Russ was sitting at his kitchen table at five thirty in the morning, a few days later, with his father drinking coffee. They had just finished breakfast and were about to head out to begin their day out with the horses. There were mares from three different breeds ready to drop their foals any time, so they had to be ready.
“Can’t you wait til the foaling season is over with? What’s the rush, Pop?”
“Herb’s done lost the desire to do much since Darlene died.” He said slowly as he finished his coffee and stood to go wash the mug. “You know he was selling his house right?” He waited for confirmation from Russ before he continued. “Well, nobody was buying, and he was about to just say to hell with it, let ev
erything go belly-up and move into a retirement village he could afford on his social security. I told him it’s not right for somebody to lose everything they worked for with nothing to show for it, so I bought him out of everything. I figured I could update the house out of the nineteen fifties and probably sell it. He included the Winnebago he had bought for him and Darlene last year but never got a chance to use.”
Russ’ mom was cleaning the counters from having cooked breakfast and decided to back her husband up. “If you’re gonna get mad at someone Russell, get mad at me.

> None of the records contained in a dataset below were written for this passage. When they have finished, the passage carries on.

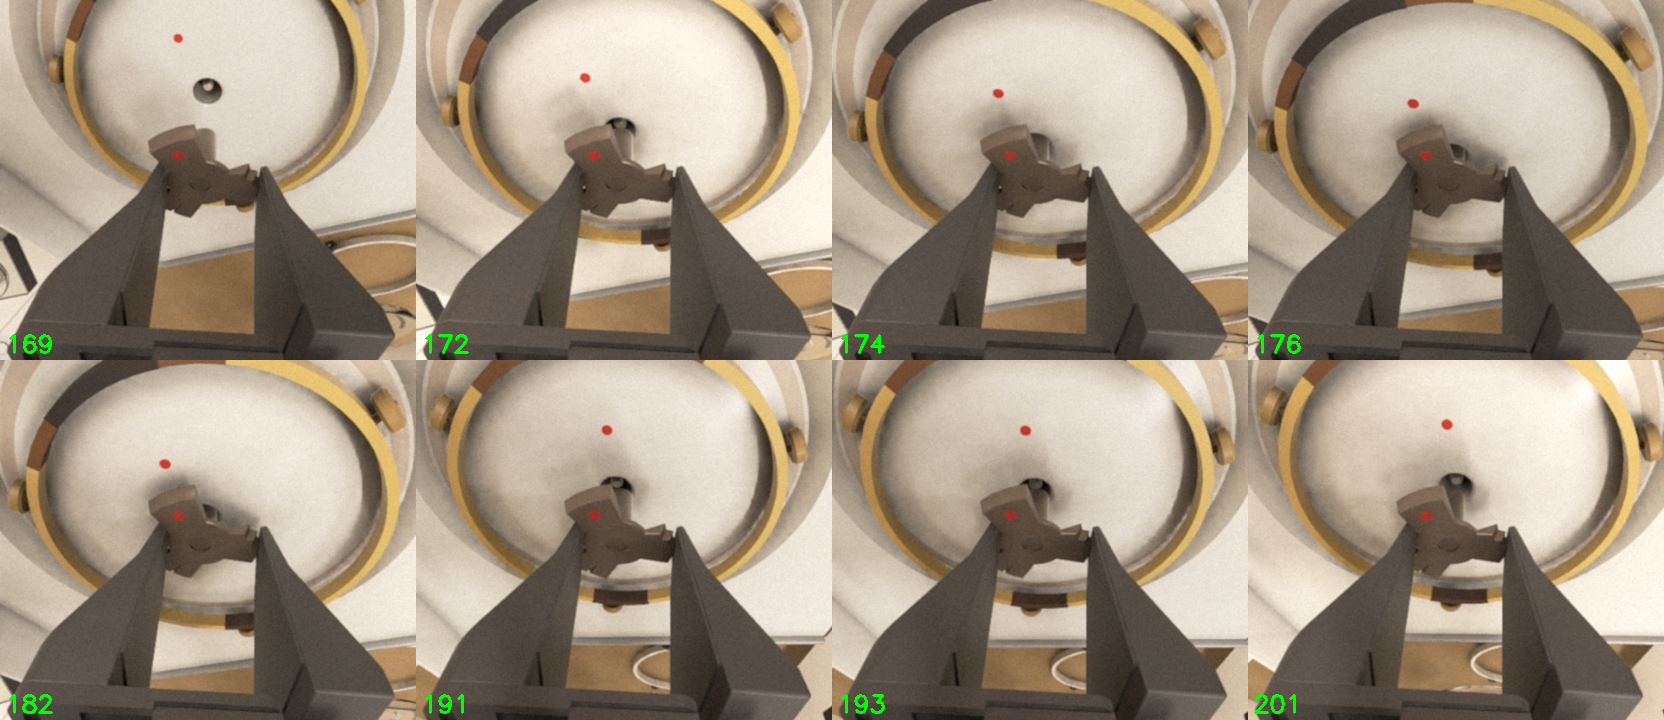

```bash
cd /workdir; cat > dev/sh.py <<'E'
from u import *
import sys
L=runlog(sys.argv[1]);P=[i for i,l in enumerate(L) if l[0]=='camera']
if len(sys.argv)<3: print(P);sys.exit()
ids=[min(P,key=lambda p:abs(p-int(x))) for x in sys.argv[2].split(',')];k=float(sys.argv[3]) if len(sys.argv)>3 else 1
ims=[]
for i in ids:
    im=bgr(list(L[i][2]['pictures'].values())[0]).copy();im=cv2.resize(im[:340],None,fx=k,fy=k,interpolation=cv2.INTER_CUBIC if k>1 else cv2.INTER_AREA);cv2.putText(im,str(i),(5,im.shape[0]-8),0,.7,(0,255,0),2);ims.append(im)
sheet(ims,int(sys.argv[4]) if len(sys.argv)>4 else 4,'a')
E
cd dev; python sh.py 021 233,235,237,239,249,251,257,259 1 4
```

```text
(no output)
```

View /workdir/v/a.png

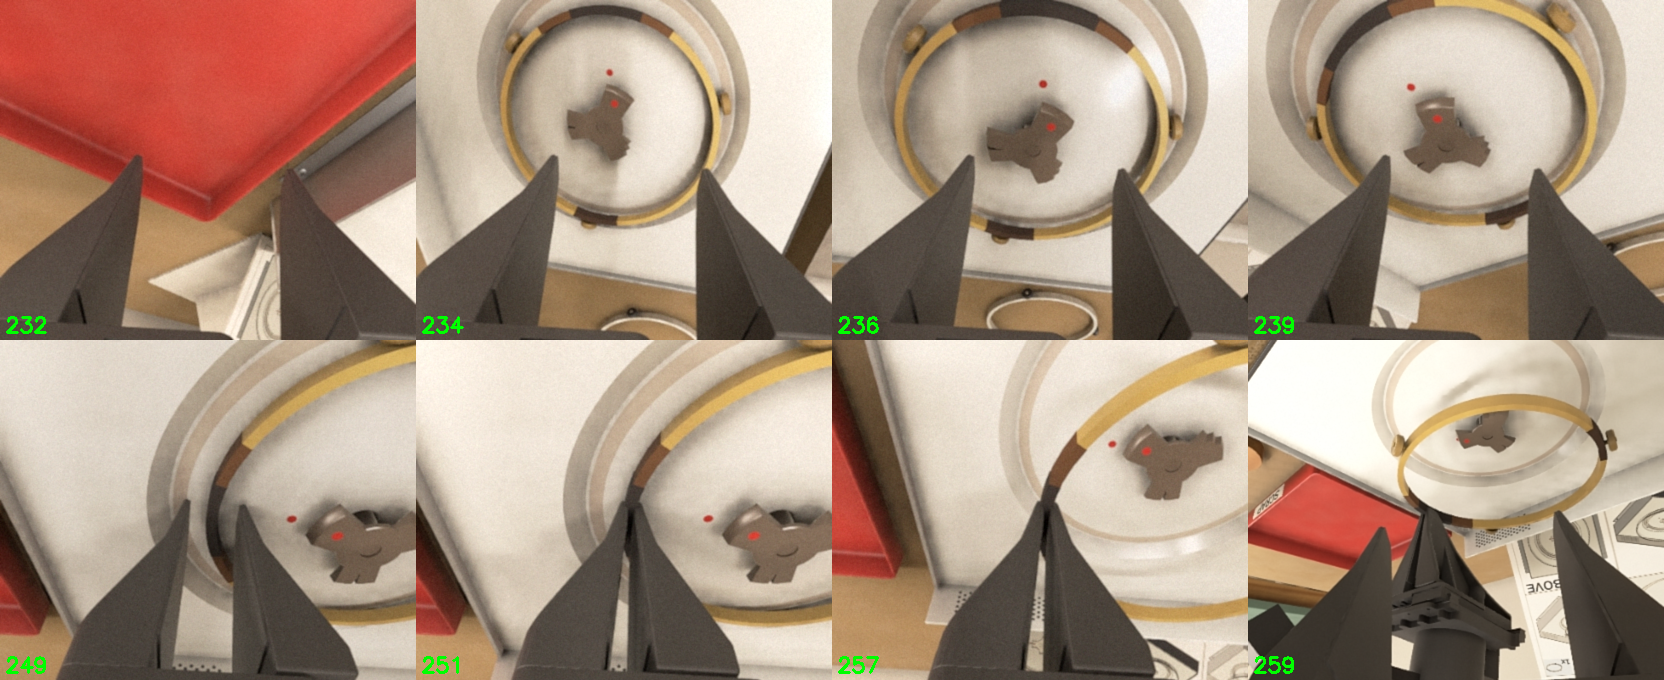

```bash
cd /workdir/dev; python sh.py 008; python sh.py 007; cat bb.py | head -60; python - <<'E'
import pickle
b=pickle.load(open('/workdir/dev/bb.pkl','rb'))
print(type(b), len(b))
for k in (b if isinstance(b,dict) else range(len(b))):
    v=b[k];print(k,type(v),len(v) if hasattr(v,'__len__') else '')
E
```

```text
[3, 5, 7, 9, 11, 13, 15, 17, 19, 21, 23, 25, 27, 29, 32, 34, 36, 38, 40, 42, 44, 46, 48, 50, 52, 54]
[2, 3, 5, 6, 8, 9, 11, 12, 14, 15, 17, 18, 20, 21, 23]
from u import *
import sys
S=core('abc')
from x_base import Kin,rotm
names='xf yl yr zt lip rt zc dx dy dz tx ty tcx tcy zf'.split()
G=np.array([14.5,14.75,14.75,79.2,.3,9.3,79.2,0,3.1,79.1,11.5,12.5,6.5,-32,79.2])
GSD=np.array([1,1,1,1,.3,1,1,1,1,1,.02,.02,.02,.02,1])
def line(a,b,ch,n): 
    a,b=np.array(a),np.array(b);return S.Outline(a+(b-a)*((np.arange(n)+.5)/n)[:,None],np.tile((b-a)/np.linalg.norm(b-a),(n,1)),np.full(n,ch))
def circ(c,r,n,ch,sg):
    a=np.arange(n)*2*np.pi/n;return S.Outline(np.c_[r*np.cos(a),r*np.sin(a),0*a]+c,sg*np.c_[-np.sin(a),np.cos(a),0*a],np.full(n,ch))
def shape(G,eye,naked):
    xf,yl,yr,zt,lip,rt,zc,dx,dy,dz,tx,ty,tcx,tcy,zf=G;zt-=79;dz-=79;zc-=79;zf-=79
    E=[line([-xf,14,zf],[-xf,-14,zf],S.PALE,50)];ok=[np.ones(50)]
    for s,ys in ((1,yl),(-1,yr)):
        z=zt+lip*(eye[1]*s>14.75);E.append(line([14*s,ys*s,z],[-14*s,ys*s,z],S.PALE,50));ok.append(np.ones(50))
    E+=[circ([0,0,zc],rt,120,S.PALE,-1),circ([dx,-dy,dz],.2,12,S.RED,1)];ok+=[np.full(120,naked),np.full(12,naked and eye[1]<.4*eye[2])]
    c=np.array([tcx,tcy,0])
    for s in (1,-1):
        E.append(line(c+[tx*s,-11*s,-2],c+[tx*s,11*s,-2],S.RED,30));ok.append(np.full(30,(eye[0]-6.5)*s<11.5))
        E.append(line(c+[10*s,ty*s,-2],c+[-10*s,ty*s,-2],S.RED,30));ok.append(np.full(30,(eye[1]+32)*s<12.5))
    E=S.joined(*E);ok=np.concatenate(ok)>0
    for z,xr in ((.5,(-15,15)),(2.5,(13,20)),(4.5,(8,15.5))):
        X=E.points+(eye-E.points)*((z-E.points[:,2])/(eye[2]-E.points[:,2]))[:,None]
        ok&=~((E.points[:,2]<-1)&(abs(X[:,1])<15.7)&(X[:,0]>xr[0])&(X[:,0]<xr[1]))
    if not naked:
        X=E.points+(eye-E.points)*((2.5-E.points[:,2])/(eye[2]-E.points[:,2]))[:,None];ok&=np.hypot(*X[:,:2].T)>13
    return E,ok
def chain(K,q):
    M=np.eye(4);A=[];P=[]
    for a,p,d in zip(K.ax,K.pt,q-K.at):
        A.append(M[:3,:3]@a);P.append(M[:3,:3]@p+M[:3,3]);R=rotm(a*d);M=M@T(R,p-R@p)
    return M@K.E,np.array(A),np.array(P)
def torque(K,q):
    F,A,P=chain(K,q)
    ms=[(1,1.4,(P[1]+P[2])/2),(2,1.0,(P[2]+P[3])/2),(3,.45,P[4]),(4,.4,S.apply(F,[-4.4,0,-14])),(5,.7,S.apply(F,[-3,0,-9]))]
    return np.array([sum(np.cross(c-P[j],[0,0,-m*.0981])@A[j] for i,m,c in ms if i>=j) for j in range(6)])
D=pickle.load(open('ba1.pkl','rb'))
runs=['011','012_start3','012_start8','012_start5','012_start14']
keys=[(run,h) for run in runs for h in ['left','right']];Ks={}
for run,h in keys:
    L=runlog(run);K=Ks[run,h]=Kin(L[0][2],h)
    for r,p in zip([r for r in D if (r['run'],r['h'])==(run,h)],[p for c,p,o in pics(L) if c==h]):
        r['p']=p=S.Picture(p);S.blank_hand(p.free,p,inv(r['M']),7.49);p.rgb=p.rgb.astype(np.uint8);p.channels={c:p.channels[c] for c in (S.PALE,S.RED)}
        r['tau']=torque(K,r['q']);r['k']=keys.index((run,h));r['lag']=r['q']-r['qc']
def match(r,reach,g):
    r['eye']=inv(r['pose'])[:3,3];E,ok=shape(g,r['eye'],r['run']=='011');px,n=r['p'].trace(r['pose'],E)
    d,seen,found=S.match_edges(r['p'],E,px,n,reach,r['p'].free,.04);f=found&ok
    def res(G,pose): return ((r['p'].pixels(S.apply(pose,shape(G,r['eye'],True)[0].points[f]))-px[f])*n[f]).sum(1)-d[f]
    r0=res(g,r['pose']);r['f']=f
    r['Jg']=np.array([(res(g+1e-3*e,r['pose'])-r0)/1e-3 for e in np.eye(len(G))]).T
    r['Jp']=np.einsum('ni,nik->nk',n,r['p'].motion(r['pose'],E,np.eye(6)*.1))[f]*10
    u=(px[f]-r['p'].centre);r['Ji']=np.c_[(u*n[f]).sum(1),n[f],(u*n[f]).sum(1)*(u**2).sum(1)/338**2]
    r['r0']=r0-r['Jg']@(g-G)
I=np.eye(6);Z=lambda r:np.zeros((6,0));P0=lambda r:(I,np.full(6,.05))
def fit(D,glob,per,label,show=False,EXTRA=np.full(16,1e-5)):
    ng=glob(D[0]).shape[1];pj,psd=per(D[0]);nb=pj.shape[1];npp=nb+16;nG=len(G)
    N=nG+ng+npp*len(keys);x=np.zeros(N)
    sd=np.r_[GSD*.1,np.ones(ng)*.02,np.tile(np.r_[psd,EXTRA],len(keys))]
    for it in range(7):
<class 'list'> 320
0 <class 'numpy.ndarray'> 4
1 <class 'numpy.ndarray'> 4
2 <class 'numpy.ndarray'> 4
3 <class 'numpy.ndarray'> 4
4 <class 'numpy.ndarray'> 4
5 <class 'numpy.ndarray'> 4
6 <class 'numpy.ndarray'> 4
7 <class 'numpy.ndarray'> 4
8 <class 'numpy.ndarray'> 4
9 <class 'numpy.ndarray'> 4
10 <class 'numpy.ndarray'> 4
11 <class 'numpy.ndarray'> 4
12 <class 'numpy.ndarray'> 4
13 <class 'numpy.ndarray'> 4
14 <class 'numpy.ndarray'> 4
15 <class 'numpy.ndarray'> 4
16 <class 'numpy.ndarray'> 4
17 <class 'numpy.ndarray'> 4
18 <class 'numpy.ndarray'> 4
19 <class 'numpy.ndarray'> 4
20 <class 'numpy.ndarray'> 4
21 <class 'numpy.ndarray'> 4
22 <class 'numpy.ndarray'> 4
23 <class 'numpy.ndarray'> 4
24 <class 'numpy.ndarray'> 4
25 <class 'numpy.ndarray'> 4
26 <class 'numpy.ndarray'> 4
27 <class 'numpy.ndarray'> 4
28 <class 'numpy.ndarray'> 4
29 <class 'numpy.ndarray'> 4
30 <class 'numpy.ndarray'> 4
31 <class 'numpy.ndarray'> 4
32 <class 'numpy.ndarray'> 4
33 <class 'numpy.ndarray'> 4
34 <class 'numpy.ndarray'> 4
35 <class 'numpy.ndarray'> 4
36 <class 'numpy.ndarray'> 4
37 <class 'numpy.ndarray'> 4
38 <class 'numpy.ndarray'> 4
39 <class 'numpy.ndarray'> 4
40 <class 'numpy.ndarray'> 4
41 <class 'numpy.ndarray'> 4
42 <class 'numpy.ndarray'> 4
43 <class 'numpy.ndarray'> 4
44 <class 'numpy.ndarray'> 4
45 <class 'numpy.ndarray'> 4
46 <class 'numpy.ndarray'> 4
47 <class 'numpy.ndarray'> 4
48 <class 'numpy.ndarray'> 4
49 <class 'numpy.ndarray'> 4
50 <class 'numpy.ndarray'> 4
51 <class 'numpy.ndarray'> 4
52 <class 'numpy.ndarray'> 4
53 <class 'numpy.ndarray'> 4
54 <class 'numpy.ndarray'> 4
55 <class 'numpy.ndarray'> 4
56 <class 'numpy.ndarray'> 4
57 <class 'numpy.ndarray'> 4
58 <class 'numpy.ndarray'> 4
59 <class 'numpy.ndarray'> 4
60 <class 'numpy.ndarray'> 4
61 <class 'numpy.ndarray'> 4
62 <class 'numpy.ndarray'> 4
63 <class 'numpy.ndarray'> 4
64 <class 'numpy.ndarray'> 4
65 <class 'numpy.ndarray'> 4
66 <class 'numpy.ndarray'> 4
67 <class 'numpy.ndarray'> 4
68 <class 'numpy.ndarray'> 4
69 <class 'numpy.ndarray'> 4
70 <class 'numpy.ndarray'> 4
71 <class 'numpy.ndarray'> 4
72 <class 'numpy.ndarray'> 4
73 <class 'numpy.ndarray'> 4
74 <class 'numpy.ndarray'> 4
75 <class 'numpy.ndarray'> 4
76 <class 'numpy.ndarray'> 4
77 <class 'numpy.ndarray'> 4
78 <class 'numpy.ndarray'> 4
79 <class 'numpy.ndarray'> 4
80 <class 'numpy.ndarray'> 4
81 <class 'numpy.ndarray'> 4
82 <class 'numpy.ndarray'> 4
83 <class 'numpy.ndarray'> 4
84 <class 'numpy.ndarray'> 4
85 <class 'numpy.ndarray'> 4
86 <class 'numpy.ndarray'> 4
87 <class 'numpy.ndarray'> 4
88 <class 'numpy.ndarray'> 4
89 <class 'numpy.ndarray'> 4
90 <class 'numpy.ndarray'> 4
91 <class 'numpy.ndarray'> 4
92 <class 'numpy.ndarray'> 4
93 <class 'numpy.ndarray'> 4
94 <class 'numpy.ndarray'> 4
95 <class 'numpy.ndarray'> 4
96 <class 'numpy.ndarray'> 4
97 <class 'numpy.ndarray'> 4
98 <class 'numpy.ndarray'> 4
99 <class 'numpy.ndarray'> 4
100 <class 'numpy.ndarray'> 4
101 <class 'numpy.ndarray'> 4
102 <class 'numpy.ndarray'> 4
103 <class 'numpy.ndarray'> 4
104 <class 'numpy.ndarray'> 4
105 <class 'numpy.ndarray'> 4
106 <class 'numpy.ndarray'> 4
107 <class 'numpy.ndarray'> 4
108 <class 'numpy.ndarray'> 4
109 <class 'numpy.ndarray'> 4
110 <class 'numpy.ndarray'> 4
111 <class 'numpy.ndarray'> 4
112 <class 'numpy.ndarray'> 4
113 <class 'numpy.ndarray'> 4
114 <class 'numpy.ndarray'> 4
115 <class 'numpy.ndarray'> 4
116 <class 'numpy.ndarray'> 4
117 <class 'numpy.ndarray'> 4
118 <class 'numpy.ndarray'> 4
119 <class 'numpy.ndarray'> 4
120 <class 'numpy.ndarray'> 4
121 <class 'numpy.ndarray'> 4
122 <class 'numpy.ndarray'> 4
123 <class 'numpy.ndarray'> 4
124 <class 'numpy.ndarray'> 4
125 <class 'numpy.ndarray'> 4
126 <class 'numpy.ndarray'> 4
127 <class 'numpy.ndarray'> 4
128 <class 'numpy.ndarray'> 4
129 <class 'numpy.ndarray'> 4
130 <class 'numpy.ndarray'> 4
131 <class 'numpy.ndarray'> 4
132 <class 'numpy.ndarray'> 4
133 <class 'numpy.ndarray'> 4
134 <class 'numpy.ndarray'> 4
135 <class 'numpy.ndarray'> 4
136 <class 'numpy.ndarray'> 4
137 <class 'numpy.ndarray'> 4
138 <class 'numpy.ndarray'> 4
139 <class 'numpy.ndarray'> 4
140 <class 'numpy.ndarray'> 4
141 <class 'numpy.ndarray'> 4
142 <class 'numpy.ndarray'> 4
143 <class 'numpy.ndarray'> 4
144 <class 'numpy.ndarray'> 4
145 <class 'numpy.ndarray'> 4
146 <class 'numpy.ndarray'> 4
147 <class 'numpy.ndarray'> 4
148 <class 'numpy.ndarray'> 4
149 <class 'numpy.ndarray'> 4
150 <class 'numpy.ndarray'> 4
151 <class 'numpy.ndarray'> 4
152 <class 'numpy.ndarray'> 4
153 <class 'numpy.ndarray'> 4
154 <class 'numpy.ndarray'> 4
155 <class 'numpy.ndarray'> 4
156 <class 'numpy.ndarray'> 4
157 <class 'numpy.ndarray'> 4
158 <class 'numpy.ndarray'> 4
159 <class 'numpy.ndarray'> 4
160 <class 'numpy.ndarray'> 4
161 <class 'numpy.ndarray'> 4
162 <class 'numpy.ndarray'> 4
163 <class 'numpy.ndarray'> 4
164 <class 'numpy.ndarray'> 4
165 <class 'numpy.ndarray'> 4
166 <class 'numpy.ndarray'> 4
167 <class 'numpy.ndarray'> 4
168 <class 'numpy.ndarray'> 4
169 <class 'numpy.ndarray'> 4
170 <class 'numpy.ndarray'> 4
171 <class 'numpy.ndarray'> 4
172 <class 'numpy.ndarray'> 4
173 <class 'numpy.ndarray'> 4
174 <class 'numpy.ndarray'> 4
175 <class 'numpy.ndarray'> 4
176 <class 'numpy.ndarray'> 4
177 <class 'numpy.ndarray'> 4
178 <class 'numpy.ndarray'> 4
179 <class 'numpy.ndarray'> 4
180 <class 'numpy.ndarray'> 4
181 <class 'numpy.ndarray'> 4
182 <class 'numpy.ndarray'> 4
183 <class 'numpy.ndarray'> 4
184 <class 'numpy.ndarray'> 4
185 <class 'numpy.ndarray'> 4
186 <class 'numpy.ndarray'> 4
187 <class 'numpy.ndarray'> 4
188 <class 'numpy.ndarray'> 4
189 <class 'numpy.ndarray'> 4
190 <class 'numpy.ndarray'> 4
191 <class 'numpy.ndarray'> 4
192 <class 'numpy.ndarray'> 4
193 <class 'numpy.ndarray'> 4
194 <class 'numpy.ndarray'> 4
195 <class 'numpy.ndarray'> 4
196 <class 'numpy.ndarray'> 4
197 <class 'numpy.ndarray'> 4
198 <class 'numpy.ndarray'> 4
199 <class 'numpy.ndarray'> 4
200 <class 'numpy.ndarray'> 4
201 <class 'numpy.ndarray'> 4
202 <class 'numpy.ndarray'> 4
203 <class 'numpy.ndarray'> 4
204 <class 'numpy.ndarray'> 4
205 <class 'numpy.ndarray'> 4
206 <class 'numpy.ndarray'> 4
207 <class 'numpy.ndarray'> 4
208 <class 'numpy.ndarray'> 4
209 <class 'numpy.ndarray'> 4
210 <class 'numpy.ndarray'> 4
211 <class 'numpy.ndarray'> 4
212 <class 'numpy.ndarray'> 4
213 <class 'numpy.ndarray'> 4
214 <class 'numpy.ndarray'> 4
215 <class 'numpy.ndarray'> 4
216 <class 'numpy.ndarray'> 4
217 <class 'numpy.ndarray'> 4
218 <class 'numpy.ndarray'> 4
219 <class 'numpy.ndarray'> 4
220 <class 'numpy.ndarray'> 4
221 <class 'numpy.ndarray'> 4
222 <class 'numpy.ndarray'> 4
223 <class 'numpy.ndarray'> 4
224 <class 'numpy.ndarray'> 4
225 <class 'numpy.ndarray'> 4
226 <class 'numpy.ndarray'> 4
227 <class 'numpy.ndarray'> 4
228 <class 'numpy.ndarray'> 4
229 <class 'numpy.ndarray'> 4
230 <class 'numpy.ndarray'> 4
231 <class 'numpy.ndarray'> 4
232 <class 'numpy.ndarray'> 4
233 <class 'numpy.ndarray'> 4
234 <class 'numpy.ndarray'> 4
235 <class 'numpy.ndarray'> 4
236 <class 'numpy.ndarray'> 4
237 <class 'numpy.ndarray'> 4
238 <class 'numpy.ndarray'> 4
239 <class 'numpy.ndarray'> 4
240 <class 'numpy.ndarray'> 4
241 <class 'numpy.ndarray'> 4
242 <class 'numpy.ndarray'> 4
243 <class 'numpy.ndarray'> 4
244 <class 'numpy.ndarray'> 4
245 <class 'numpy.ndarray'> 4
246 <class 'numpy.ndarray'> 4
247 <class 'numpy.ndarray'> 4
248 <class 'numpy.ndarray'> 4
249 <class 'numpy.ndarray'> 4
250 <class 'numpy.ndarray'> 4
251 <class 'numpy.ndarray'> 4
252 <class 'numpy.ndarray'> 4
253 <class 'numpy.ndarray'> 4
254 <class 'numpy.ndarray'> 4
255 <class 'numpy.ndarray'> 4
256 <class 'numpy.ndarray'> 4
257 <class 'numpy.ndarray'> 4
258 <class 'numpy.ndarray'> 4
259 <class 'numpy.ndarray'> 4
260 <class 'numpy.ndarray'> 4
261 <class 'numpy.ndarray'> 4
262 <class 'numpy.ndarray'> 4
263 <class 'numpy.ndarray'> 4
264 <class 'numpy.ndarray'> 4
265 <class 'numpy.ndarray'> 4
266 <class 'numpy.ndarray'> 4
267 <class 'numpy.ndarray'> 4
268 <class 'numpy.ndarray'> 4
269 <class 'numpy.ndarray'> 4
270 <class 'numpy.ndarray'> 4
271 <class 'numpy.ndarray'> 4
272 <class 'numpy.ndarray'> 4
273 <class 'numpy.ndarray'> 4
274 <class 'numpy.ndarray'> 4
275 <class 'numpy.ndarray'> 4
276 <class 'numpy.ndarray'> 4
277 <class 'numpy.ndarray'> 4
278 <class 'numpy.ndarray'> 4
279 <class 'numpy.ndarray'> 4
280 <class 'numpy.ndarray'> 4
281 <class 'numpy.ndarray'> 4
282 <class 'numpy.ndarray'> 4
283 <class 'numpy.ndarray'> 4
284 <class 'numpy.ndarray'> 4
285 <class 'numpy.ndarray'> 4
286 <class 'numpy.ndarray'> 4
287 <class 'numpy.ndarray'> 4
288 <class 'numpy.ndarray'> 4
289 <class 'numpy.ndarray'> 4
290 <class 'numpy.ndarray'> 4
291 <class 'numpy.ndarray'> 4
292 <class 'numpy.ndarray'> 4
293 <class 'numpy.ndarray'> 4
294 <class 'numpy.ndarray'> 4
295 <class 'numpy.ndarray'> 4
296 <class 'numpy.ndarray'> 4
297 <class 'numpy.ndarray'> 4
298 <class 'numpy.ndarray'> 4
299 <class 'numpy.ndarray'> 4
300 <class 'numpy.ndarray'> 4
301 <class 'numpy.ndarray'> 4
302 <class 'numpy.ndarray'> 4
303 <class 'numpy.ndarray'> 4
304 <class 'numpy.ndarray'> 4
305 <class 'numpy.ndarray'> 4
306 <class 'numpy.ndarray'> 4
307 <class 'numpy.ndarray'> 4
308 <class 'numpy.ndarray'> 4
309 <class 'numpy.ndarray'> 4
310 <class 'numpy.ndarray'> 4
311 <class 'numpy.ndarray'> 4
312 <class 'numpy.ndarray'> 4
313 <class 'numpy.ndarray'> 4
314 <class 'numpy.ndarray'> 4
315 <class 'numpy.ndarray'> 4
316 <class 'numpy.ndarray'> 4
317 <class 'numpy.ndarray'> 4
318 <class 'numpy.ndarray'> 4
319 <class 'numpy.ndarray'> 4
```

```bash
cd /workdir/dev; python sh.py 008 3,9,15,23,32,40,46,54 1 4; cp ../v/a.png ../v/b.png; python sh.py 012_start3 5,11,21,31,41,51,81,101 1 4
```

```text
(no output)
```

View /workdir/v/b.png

After this last heart attack James had, you know I’ve been trying to get him to slow down.”
“Slowing yourself down I understand, but stoppin’ all together?”
“We deeded this ranch to you when you graduated, Son. I was only workin’ it until you had time to get your family established, but you haven’t even tried since she left town.”
“I don’t want to find anyone. I’m happy with things the way they are.”
“Well then,” his dad smiled. “There nothing holding you back, or holding me here, any more.”
“I need you, Pop. Ma, too.”
“No…what you need is to hire a cook and another ranch hand or two to replace us.”
They both stood and went to give Maggie, Russ’ mom, a kiss on the cheek and head out, but Russ stopped James from walking out so he could say something else.
“It wasn’t fair for you to say that Pop, and you know it. I have never treated y’all like hired help, and that isn’t the reason I don’t want you to leave. Y’all are all I have. I just…can’t stand to lose y’all right now, that’s all.”
His mother reached up and hugged him fiercely. “You’re not losing us. We’ll be back for all of the holidays, and we’ll call so much you won’t even know we’re gone.” Leaning back to look Russ in the eye, his mom asked, “Does this have anything to do with a certain unmentionable person that just moved back to town?”